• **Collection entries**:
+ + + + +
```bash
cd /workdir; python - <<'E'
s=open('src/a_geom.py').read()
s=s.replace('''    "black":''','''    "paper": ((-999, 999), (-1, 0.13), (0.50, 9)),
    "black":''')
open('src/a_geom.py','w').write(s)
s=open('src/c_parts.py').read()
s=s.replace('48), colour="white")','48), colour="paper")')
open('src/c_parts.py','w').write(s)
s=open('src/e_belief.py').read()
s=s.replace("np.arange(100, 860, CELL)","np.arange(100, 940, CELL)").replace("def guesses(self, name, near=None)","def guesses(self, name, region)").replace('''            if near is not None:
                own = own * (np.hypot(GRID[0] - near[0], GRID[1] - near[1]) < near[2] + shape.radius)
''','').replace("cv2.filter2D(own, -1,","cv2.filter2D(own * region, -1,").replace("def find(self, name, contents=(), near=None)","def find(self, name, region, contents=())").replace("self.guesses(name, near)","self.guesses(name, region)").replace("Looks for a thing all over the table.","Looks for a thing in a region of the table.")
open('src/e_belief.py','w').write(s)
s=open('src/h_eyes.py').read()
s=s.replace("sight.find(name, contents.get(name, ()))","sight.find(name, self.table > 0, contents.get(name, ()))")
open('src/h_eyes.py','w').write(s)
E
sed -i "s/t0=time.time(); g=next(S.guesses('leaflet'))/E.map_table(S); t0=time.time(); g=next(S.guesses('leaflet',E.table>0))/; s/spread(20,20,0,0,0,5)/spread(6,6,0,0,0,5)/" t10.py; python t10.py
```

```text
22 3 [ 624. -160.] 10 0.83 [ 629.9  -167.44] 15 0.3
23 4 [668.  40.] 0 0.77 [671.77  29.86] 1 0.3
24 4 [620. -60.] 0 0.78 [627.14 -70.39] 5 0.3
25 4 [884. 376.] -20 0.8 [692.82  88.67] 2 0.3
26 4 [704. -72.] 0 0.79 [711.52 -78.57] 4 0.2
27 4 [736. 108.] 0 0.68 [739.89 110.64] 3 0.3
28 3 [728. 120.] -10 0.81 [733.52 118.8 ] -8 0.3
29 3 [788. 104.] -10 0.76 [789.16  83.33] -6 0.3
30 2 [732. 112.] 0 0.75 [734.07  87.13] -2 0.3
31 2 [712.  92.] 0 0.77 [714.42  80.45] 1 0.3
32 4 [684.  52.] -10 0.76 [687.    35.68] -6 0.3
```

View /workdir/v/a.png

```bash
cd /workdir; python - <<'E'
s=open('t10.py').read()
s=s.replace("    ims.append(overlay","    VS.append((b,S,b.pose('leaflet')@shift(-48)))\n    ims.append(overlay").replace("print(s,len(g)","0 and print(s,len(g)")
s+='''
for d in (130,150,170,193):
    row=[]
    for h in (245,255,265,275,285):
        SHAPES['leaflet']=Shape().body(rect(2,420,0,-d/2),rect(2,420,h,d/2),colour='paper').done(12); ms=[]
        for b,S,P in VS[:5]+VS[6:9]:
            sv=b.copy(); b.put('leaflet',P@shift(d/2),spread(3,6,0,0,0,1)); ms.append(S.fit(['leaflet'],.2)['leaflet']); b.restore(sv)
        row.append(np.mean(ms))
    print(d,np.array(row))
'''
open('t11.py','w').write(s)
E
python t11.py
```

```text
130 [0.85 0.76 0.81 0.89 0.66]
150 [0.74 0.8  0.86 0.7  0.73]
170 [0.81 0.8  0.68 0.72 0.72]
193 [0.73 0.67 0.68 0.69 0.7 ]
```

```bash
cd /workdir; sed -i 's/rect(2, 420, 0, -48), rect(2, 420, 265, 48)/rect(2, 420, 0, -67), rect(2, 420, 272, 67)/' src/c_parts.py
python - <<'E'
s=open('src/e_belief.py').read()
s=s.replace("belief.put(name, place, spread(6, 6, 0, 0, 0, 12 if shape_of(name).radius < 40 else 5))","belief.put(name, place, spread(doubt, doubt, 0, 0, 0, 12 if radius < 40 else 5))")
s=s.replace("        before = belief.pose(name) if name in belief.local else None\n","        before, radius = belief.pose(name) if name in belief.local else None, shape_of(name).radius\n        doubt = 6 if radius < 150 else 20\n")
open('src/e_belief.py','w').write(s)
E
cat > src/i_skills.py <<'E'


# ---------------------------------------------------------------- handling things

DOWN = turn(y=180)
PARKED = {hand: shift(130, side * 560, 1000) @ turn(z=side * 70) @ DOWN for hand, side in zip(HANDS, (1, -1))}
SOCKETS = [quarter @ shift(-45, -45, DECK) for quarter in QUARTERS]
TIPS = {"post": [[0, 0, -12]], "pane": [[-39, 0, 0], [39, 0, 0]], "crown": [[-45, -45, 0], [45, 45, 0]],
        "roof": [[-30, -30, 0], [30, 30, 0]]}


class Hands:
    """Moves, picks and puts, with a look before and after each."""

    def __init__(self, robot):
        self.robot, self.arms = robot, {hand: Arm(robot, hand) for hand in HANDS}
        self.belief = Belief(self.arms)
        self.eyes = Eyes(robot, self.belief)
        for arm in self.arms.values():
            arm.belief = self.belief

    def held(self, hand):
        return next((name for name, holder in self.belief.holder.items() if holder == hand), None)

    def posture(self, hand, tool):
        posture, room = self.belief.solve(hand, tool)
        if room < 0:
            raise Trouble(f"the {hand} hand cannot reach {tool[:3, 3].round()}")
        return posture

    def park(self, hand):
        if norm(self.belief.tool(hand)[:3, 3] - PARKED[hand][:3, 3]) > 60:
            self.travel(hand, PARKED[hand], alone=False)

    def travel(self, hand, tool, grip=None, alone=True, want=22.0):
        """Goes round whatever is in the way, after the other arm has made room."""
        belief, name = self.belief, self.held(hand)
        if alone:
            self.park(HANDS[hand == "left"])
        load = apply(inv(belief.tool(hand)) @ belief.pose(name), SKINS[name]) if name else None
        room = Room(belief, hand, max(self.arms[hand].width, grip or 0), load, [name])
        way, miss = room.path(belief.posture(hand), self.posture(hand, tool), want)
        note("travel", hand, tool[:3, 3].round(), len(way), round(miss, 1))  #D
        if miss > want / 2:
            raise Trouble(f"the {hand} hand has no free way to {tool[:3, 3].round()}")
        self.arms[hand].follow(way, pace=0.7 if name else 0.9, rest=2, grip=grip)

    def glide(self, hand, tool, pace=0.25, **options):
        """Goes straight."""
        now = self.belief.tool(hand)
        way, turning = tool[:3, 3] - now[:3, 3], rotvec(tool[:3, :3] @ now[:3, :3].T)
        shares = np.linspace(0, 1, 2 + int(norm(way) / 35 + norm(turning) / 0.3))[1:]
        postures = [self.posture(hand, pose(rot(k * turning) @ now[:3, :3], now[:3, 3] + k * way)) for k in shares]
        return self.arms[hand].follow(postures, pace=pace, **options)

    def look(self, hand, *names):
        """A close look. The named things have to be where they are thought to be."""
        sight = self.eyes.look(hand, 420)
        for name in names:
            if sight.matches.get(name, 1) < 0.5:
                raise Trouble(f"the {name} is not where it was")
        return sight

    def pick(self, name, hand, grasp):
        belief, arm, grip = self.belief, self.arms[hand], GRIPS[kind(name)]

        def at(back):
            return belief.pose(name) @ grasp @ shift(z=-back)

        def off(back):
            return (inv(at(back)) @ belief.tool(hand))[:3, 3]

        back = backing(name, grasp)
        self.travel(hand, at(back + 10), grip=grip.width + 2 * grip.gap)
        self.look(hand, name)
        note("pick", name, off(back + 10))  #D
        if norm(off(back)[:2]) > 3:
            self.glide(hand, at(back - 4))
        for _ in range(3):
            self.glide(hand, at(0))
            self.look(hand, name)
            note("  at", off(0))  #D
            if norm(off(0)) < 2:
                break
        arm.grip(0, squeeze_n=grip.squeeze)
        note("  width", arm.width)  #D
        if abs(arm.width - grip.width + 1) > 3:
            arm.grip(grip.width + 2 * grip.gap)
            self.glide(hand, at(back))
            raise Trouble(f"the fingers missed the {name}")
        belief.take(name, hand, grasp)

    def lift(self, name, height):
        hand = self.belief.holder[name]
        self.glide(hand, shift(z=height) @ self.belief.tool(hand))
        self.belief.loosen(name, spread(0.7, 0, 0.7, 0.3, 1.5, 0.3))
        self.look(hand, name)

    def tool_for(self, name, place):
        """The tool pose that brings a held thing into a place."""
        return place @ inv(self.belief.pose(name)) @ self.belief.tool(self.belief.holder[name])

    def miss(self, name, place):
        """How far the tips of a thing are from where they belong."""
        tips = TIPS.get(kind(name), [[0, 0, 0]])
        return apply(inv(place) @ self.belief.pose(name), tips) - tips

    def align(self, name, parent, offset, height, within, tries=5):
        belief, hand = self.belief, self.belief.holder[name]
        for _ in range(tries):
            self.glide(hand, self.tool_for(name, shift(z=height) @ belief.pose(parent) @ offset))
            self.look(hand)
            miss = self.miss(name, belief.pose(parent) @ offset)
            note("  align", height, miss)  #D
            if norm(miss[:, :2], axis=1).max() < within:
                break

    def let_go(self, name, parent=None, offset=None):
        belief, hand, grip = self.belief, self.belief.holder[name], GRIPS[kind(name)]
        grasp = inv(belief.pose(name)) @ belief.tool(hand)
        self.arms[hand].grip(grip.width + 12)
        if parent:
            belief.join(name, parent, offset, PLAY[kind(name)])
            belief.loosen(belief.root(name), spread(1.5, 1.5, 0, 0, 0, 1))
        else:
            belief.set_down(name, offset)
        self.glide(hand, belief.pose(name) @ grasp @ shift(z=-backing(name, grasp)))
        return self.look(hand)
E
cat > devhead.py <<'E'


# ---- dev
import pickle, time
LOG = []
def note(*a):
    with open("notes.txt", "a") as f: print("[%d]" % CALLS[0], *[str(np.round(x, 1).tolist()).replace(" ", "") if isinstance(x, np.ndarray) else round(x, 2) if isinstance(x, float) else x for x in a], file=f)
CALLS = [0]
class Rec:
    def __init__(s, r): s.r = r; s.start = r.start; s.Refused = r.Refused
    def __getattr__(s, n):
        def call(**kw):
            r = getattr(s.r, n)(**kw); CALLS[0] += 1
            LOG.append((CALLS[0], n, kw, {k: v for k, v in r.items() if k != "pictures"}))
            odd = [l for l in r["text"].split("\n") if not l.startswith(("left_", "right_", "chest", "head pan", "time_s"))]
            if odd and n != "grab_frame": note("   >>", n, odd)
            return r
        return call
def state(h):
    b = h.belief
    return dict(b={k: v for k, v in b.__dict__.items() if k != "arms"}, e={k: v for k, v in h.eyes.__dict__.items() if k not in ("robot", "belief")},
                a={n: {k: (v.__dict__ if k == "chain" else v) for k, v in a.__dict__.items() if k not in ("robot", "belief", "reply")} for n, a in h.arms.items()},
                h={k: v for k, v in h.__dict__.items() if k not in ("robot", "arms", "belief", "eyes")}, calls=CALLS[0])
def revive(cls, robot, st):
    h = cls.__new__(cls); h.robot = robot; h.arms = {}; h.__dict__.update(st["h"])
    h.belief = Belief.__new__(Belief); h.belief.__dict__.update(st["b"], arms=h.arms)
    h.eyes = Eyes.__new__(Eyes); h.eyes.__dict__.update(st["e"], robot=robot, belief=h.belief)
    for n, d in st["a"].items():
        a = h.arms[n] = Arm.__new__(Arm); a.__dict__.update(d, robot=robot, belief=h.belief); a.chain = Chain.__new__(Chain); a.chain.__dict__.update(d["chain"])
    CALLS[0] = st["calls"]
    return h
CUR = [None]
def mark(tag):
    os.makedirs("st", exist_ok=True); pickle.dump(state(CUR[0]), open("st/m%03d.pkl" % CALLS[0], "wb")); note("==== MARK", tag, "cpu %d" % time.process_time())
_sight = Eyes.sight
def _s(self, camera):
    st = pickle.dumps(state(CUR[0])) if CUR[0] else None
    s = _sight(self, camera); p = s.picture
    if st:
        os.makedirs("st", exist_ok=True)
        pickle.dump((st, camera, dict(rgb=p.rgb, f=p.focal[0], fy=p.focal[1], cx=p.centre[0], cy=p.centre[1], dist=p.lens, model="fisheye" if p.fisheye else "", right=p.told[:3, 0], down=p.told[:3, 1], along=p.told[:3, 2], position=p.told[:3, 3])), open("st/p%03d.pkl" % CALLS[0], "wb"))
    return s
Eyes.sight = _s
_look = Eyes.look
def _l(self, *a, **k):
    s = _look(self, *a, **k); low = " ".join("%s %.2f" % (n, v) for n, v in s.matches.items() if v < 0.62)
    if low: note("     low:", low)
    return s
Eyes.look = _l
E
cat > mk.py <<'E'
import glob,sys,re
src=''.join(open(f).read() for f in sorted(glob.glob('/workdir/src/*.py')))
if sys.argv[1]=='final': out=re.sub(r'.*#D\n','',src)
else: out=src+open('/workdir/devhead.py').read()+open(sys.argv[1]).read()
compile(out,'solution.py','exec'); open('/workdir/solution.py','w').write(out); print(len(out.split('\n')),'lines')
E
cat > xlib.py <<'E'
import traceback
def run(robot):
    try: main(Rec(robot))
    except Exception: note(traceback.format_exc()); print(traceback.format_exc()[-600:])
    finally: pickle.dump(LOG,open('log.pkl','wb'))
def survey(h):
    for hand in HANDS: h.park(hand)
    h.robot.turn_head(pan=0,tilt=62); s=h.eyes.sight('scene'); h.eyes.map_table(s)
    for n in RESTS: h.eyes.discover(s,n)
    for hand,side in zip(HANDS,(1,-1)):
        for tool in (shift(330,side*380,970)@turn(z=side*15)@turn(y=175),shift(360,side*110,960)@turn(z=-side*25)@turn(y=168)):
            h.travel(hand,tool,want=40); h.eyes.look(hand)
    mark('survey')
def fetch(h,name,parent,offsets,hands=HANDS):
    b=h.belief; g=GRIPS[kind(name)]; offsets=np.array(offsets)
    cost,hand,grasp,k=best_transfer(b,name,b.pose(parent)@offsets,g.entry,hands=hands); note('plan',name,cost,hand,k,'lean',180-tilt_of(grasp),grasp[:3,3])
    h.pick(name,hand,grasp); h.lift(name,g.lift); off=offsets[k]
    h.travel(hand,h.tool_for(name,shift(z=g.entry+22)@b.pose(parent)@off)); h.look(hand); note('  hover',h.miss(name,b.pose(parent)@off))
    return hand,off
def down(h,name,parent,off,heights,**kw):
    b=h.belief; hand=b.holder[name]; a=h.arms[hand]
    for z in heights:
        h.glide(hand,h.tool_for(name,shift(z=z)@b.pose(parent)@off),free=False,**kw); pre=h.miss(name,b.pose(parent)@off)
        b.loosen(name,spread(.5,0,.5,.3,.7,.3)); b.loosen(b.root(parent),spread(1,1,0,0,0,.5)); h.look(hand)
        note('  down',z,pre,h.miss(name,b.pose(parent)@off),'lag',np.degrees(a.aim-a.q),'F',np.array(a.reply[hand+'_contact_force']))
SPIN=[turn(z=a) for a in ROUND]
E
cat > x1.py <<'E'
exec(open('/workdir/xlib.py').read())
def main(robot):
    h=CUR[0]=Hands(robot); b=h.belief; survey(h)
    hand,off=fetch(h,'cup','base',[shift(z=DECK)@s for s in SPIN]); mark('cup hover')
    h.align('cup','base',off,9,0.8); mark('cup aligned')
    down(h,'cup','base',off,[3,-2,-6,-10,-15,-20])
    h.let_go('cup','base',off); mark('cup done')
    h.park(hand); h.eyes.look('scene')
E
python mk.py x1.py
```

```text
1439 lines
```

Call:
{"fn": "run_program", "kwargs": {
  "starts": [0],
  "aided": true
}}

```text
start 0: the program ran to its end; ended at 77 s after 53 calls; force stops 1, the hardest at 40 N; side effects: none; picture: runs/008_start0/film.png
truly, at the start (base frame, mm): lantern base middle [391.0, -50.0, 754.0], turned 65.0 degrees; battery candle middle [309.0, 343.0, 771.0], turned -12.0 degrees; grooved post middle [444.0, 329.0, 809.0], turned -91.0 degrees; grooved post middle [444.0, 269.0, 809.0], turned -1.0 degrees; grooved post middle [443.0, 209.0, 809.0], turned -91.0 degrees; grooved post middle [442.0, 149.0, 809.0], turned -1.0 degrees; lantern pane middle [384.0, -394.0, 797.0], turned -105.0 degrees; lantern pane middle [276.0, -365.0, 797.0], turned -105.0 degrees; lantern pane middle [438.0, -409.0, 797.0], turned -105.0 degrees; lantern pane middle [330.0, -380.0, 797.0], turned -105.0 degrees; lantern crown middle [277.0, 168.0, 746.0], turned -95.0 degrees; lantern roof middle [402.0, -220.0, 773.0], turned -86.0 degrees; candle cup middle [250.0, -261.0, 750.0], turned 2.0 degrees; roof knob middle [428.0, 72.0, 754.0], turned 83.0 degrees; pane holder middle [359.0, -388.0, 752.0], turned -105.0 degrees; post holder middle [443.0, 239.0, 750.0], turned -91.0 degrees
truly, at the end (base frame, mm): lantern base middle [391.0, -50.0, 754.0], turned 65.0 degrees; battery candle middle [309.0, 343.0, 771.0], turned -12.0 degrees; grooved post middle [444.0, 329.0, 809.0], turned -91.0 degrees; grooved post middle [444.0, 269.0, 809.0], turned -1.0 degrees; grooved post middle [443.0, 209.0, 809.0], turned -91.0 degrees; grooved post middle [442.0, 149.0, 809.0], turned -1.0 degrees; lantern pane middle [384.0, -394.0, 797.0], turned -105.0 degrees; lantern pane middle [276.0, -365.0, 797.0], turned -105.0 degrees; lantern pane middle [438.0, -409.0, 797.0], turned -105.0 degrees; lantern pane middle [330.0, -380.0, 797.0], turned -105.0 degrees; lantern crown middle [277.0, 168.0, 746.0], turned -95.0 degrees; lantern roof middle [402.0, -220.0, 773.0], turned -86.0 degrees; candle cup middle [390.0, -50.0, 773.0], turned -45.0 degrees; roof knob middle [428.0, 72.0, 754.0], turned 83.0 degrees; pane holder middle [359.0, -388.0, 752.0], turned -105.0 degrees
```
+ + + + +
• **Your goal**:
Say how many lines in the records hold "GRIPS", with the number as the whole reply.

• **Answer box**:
3